We walked down alongside the train tracks where the transports delivered the people to the camps.
Called the death road, people were told to go left or right by the flick of a hand from a doctor purely from how they looked. For most of the elderly, young and pregnant women it was death in the gas chambers, while for others imprisonment and a living hell.
We walked down the road to find a memorial to all those that had died and suffered here. Each nation that had victims was represented. They came from as far away as Norway in the North and Italy in the south, some twenty countries. Leaving the memorial there was the remains of the underground gas chambers, blown up and partially destroyed by germans trying to cover up their awful activities.

At this point I found the guide repeating information that she had already told us which spoiled the tour for me, personally.I wandered off and looked inside some of the huts with their bunks , the sloppy building that had been done in a hurry to accommodate so many people.

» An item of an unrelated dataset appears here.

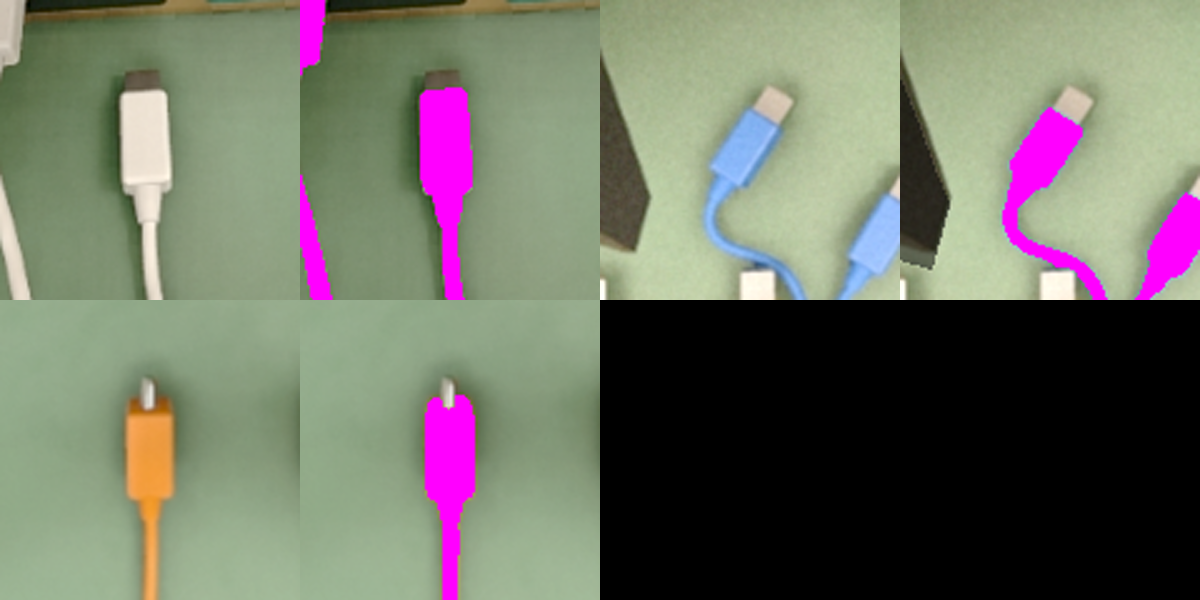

The remains of toilets in a row in the one room, a washing area consisting of what looked like an long animal feed trough. Bottom bunks were on ground level and in wet weather became foul, as well as being the end recipient no doubt of the upper bunk inhabitants bodily functions gone haywire. Truly horrible.

Catching up with the group we were shown the childrens’ sheds, the efforts some of the adults shown on the walls a pictures, made to create a distraction for the kids. Drawings beautifully done, glassed over to protect them from damage. The sanitary blocks were next ,and here in two long rows were toilet long drops, I didn’t count them but there must have been over a hundred. Side by side, being allowed to go just twice a day, then herded like animals to sit next to others while having to go to the toilet. Probably shot for not following the rules as well. The washing facilities the same, it was only about getting the numbers through the system.
Trying to comprehend the horror impossible, one could not help but shed silent tears ,hoping it would never happen again. If we don’t learn from history we are doomed to repeat it. A famous saying I think by George Santanya.

After a full day of walking and sightseeing we headed back to Krackow, in contemplative silence. The film was shown again to allow spanish speakers to understand what had been previously said.
Having seen the places involved it was both enlightening and frightening that something like that could ever happen in the first  place.